Nigeria’s fragile fiscal regime may stall $24bn oil, gas projects
- 13 November 2020 / News / 203 / Emerging Africa
With the continued delay in the passage of the Petroleum Industry Bill (PIB) leading to a frigile fiscal regime mired by uncertainty, the African Energy Chamber (AEC), has said Nigeria and other African countries should expect a capital expenditure (CAPEX) spending cut of $30billion by next year.
Specifically, the Chamber said it expects a CAPEX spending cut of $30billion over the 2020-2021 periods, and has identified a further $80billion of investment whose sanctioning will depend on improving market conditions, along with bold policy and fiscal reforms from African regulators.
The Minister of State for Petroleum Resources, Timipre Sylva, had earlier last month, said the National Assembly shifted the PIB deliberation to the first quarter of next year.
The postponement, according to stakeholders, creates uncertainty in the industry, as operators seek clarity on legislations before making investment decisions.
The AEC, in its African Energy Outlook 2021, disclosed that with the $24 billion loss of investments in the oil and gas sector, Nigeria would account for 30 per cent of the total of $80 billion loss of investments that would be recorded in the petroleum industry across Africa.
The AEC said: “The detrimental impact of COVID-19 on global energy markets is also expected to have an impact on African activity. Compared to pre-COVID19 expectations, about $80 billion less investments are expected in Africa towards 2025, with the years 2020 to 2022 carrying the brunt of the difference.
“Out of these $80 billion, Nigeria is by far the most adversely impacted country with about $24 billion moving out of the 2020-2025 windows.”
According to the Chamber, upcoming gas projects would take a hit and run a risk of delays, while it noted that some oil majors operating in the country had already started shifting the timelines for their gas projects.
It said: “The majority of the projects in Africa that were up for sanctioning were planned assuming an oil price of between $55 and $60 per barrel, bbl.
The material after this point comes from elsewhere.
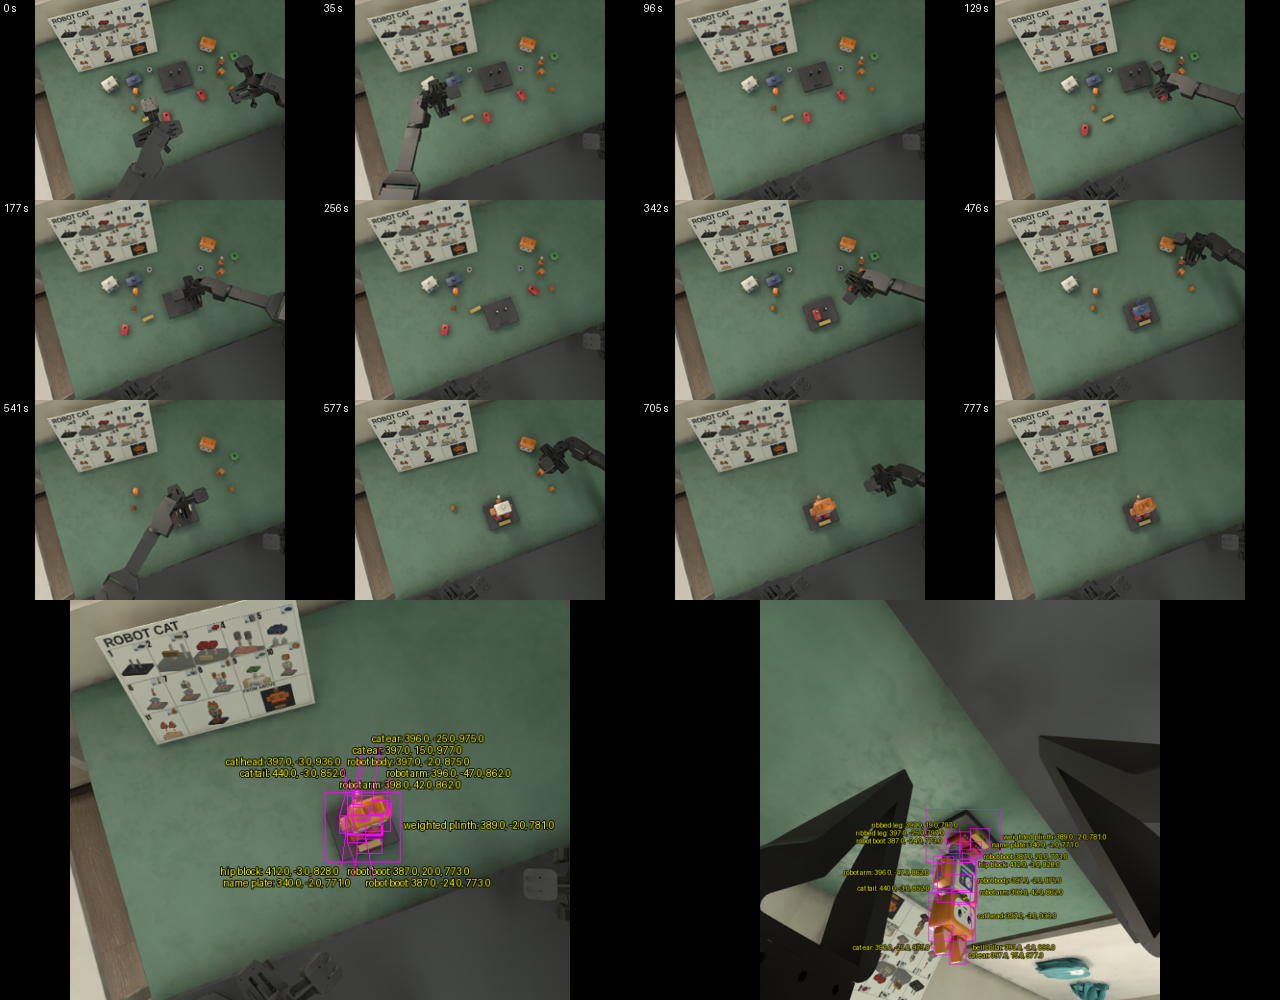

The oil price currently hovering around $40/bbl therefore spells bad news, especially as the top upcoming Final Investment Decisions, FID, in Africa have a breakeven crude price of over $45/bbl, with some even close to $60/bbl.
“ENI and ExxonMobil have both stated that they will focus on developing projects with a breakeven crude price of less than $35/bbl.
“In its latest announcement, Shell distanced itself from deep-water mega-projects off the coast of Nigeria, placing the Bonga Southwest-Aparo, a 150,000 barrels of oil per day, bpd, Floating, Production, Storage and Offloading, FPSO, development that was soon coming up for FID, on the backburner for now.
“Upcoming gas projects will also take a hit and run a risk of delays. Although Nigeria approved the development of NLNG train 7 last year, the upstream gas developments that were planned to supply feedgas to this development might now take a back seat.”
The chamber therefore rallied industry stakeholders to work together on a reform agenda to keep African natural resources competitive and create jobs.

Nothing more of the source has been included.